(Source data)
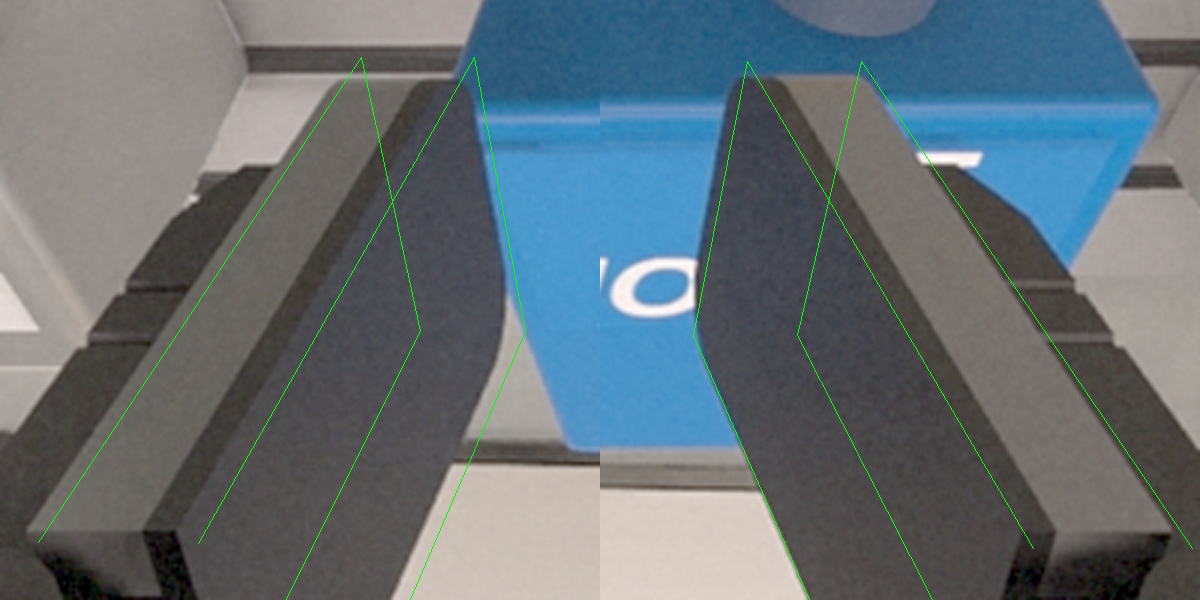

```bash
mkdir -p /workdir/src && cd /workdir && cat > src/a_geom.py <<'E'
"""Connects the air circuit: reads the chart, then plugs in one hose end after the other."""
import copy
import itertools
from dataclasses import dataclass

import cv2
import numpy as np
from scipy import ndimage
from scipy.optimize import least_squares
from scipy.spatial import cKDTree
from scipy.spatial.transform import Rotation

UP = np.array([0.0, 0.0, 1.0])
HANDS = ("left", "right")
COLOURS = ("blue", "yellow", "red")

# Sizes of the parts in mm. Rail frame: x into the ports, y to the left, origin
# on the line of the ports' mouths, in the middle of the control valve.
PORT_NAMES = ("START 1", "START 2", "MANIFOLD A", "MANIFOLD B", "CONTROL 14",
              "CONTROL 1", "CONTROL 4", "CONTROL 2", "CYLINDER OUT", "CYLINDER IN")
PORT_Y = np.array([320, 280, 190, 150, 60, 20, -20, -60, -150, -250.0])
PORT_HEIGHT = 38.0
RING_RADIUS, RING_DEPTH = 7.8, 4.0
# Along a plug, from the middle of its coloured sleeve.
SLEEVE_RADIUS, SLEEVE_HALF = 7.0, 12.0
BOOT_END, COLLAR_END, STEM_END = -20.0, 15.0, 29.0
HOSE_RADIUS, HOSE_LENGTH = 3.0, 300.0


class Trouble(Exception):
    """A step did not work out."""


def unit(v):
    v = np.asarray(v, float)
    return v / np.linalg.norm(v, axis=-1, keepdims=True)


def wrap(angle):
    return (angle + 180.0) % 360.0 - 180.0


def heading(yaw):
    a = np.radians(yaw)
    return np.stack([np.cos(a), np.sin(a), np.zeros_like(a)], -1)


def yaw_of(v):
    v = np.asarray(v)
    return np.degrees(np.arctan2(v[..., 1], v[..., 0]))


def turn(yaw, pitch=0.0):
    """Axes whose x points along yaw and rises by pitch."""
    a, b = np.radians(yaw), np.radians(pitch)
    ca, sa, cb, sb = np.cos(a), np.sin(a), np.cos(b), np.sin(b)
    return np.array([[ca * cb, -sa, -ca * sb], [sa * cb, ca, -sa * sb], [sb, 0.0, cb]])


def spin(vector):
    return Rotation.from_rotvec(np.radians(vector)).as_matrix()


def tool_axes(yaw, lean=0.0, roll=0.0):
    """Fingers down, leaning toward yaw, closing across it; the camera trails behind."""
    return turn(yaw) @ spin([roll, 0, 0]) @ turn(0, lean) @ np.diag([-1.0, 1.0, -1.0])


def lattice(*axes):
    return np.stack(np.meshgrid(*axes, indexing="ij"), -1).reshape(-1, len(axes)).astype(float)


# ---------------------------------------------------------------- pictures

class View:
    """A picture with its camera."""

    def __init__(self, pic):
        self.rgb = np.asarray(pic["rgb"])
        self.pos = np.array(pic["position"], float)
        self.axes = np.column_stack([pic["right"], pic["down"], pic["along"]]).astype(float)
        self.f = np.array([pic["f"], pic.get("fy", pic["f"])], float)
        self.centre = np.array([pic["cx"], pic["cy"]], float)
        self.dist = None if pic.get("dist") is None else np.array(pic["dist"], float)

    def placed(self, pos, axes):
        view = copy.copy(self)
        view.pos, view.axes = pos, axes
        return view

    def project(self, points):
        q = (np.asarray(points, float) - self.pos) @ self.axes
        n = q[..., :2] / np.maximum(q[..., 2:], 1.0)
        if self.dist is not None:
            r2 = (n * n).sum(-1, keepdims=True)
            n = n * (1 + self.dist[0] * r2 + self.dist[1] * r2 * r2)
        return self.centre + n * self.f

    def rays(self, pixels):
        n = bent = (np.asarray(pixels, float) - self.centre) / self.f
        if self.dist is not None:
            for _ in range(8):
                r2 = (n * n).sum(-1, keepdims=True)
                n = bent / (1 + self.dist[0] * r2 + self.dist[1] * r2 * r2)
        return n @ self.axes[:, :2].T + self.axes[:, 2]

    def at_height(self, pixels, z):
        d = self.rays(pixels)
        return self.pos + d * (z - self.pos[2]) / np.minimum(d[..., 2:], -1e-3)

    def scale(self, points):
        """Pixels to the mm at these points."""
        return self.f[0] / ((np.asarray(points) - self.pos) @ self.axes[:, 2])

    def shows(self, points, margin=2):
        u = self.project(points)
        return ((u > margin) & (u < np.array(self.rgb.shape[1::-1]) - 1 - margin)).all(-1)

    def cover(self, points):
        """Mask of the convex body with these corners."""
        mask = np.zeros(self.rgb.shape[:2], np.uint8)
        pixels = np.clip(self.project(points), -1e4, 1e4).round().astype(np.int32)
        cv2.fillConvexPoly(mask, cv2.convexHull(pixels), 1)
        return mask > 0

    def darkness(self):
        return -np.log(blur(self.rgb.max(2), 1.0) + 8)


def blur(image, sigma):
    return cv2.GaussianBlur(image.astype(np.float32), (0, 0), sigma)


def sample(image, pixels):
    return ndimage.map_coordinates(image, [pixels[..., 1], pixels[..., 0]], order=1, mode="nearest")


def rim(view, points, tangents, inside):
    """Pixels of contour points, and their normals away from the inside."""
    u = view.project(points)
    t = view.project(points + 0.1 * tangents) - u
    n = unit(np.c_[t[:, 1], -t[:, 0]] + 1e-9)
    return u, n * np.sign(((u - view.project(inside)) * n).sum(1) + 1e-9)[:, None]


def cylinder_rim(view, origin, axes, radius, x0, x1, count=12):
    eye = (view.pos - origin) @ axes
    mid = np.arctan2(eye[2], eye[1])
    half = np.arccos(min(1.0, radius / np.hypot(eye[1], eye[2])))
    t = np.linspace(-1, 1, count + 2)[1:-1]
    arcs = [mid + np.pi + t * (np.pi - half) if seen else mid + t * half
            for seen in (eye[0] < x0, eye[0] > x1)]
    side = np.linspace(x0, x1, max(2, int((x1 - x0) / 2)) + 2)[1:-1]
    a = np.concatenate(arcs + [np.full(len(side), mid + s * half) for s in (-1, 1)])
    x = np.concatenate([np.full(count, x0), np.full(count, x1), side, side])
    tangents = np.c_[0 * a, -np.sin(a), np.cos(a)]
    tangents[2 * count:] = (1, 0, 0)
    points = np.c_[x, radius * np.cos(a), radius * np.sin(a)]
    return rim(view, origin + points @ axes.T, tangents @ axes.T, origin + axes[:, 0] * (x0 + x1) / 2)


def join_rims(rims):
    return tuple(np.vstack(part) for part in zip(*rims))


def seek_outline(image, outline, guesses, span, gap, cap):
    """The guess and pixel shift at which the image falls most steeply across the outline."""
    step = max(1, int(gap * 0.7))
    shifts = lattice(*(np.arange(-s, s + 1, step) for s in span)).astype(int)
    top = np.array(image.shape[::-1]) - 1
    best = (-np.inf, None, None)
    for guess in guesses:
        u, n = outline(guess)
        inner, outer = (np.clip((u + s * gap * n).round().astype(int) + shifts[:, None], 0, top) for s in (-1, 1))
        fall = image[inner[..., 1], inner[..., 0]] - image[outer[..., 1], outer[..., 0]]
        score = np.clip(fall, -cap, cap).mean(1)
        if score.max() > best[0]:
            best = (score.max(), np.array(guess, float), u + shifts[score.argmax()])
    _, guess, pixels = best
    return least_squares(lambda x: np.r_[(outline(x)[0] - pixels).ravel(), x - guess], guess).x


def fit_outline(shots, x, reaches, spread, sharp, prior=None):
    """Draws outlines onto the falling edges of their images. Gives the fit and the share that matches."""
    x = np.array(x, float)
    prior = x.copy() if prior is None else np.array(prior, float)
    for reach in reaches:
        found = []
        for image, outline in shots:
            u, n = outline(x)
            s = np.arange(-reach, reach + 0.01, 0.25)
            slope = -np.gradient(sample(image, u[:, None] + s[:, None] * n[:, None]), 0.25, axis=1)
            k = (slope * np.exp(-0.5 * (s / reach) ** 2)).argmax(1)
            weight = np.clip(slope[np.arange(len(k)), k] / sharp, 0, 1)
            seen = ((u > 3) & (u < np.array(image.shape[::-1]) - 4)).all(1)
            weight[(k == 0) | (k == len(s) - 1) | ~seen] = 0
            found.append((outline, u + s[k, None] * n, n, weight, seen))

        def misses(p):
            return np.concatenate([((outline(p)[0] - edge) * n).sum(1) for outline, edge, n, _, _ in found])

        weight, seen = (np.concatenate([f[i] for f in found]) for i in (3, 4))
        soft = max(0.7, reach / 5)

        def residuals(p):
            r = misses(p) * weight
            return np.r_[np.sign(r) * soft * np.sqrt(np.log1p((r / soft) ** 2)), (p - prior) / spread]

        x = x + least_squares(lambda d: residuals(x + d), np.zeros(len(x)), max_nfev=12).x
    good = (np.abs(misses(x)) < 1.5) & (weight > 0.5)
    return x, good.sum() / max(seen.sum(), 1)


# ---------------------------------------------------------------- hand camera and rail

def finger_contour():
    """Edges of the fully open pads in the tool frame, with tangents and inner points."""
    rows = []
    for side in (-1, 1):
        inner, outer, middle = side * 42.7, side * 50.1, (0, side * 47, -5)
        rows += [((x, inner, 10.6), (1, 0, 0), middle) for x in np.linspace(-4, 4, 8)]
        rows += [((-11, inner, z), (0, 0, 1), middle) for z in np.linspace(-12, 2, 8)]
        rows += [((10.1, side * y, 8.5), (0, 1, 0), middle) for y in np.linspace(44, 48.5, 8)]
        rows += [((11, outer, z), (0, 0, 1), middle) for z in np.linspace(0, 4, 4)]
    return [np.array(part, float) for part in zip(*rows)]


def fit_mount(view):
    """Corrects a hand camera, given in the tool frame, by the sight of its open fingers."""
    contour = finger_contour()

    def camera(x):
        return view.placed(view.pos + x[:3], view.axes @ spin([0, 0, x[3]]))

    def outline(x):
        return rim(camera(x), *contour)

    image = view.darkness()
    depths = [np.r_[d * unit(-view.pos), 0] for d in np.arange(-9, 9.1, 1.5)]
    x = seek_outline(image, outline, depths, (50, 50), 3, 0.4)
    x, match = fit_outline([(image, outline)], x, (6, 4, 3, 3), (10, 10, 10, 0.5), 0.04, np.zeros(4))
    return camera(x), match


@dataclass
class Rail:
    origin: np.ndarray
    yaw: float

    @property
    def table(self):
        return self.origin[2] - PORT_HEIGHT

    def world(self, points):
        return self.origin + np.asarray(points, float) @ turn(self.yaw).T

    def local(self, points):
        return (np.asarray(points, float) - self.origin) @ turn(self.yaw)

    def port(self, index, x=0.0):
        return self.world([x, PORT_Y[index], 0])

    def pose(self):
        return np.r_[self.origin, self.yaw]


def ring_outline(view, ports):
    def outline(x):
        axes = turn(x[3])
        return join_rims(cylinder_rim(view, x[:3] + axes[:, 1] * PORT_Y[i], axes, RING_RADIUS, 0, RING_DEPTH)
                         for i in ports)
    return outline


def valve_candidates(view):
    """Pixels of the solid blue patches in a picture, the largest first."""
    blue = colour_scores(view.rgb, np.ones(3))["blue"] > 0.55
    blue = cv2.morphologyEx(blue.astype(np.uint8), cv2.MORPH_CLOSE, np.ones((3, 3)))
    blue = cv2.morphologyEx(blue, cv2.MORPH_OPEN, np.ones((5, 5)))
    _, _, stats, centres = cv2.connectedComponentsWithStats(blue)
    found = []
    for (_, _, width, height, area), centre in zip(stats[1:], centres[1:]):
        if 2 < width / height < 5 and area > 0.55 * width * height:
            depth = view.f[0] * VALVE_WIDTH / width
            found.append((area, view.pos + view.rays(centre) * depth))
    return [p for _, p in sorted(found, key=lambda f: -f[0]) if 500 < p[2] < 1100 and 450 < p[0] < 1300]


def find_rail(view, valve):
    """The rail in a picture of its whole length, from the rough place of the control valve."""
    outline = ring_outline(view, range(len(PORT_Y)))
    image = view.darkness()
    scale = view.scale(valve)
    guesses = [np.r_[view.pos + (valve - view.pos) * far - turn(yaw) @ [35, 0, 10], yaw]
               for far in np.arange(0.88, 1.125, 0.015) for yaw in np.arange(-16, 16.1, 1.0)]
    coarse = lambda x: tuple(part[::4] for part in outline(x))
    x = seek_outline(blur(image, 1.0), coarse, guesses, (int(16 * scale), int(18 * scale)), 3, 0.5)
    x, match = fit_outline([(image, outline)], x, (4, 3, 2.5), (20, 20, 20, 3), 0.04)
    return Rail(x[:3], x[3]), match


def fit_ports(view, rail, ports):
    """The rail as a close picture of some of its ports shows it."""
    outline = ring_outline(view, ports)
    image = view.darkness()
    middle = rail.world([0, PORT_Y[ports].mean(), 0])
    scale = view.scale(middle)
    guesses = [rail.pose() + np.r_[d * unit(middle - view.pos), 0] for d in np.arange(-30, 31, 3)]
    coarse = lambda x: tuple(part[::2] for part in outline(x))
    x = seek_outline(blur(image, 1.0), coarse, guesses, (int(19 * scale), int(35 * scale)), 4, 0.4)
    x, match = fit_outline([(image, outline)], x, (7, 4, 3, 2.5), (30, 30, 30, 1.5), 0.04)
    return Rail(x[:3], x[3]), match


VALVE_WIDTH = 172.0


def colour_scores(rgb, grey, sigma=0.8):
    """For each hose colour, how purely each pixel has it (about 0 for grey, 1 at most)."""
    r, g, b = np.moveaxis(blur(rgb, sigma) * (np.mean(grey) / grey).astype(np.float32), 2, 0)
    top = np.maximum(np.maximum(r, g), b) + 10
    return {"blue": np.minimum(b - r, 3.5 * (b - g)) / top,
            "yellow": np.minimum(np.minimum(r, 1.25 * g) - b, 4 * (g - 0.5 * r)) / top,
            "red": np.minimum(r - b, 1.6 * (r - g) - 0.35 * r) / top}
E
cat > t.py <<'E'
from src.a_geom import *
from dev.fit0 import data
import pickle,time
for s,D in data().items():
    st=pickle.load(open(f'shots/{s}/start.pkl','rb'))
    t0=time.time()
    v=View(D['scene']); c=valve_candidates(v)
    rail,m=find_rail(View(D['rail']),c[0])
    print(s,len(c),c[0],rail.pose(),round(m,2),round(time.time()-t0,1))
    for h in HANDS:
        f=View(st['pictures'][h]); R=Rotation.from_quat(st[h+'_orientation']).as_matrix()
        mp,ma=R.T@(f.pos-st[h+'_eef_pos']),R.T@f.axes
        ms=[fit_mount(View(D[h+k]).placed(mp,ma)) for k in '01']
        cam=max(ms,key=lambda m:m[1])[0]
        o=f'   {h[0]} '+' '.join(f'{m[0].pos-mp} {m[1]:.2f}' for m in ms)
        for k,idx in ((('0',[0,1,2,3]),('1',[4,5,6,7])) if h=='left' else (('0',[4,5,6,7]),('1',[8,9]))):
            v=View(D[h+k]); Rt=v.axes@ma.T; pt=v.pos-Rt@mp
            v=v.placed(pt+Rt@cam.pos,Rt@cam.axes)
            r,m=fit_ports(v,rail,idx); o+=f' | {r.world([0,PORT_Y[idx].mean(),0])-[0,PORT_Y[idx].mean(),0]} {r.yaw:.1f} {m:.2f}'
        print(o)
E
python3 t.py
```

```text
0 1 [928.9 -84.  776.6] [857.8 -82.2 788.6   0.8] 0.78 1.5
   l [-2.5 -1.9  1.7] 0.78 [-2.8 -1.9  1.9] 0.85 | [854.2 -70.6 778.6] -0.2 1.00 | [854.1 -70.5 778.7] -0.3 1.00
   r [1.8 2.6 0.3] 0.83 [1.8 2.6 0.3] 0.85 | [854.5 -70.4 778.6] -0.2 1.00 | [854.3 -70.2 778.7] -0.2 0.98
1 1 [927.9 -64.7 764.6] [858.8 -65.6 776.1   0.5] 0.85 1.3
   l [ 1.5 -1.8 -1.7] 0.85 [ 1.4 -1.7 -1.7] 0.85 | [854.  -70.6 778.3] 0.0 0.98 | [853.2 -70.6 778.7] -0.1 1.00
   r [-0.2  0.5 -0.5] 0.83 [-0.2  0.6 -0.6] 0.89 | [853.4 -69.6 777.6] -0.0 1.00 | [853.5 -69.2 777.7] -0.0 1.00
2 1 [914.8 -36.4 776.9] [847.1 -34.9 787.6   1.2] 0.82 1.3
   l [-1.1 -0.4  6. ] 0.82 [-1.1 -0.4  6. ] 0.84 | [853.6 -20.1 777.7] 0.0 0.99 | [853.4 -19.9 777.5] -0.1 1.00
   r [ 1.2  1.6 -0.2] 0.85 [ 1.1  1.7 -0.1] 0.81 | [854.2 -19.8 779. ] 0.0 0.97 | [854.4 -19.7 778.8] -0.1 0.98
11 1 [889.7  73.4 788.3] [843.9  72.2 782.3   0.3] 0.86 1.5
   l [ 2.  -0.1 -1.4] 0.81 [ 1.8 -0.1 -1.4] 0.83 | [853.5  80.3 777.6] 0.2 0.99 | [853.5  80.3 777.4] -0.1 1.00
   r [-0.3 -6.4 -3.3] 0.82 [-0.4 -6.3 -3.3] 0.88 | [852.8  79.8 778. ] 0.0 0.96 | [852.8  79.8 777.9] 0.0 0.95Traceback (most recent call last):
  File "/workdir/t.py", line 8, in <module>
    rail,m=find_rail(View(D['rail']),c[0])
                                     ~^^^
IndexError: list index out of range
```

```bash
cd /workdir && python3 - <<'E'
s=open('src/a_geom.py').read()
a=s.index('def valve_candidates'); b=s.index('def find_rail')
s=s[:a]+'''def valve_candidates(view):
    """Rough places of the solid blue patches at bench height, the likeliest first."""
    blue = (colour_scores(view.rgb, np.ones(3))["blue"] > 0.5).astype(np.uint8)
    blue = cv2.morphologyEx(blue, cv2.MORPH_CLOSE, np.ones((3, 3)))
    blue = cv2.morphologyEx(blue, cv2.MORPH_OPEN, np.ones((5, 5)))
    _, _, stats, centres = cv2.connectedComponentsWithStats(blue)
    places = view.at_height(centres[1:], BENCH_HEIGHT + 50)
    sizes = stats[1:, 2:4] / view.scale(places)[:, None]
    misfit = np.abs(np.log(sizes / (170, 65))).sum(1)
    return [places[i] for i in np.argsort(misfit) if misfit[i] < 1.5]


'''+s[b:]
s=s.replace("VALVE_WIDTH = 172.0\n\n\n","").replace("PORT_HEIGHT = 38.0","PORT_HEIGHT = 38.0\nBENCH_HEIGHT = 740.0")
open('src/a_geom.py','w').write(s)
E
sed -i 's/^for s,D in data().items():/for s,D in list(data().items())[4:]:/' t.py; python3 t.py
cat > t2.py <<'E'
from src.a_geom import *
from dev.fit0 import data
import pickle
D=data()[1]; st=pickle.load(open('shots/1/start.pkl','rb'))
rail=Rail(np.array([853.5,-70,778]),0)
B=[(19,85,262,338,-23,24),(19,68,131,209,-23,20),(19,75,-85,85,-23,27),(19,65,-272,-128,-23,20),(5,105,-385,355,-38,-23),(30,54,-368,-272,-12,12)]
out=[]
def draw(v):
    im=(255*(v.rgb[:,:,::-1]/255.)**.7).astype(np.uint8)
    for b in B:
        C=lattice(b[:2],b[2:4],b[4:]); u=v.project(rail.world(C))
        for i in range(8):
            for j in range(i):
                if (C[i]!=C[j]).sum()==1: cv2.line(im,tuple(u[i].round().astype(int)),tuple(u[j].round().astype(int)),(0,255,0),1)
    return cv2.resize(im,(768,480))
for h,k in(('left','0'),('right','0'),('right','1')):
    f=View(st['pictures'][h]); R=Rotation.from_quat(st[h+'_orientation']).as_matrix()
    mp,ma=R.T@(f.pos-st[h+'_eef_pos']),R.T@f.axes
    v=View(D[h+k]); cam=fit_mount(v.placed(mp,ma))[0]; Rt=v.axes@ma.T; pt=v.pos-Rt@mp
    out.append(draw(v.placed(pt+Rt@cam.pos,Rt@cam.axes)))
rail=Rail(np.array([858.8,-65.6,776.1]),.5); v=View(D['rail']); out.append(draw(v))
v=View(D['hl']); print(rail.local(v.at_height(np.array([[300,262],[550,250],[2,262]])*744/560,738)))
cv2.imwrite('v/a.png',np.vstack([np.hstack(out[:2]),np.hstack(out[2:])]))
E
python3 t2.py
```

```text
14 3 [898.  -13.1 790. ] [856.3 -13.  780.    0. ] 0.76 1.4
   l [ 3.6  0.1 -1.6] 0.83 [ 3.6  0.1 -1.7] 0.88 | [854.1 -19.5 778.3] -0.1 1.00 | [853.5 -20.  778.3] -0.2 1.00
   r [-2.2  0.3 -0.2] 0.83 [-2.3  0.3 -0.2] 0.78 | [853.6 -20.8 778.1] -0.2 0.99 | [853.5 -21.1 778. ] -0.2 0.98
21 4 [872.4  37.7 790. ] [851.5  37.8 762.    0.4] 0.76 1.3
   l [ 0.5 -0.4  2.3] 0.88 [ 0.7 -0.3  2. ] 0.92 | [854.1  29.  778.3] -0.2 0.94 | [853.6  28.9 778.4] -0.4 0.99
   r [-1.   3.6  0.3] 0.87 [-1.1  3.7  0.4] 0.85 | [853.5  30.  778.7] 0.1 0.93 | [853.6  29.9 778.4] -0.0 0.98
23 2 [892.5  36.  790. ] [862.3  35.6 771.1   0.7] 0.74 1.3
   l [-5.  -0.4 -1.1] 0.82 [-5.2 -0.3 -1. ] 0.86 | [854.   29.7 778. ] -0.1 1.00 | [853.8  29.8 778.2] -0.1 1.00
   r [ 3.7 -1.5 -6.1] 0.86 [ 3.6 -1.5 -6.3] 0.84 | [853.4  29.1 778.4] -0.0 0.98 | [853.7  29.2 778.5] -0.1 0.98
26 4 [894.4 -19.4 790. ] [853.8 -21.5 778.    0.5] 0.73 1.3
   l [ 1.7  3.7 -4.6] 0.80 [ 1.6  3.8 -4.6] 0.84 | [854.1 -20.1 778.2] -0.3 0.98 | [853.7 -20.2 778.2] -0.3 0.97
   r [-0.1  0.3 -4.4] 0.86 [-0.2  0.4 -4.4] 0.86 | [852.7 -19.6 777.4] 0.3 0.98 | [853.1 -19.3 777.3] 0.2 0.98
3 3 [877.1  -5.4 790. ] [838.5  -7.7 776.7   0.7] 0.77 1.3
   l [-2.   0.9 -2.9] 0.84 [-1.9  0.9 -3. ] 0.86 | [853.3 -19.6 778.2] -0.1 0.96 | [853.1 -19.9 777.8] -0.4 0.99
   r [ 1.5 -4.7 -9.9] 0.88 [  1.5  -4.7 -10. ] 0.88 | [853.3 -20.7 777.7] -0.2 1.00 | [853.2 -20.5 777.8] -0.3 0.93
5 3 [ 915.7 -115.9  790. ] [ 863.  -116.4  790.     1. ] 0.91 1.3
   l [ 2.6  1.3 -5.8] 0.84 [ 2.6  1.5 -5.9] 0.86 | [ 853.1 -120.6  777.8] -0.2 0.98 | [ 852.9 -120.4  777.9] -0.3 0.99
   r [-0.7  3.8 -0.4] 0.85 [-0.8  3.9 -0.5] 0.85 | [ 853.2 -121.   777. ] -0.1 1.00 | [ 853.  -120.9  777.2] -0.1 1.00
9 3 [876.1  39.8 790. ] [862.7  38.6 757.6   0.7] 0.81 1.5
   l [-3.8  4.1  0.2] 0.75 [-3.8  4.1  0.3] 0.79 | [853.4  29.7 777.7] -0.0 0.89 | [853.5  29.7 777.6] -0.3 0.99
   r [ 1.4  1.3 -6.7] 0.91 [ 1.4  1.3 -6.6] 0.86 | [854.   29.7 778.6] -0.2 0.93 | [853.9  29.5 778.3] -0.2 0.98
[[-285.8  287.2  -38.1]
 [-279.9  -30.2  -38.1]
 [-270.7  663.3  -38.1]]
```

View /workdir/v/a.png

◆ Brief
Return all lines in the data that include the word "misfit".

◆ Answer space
    misfit = np.abs(np.log(sizes / (170, 65))).sum(1)
    return [places[i] for i in np.argsort(misfit) if misfit[i] < 1.5]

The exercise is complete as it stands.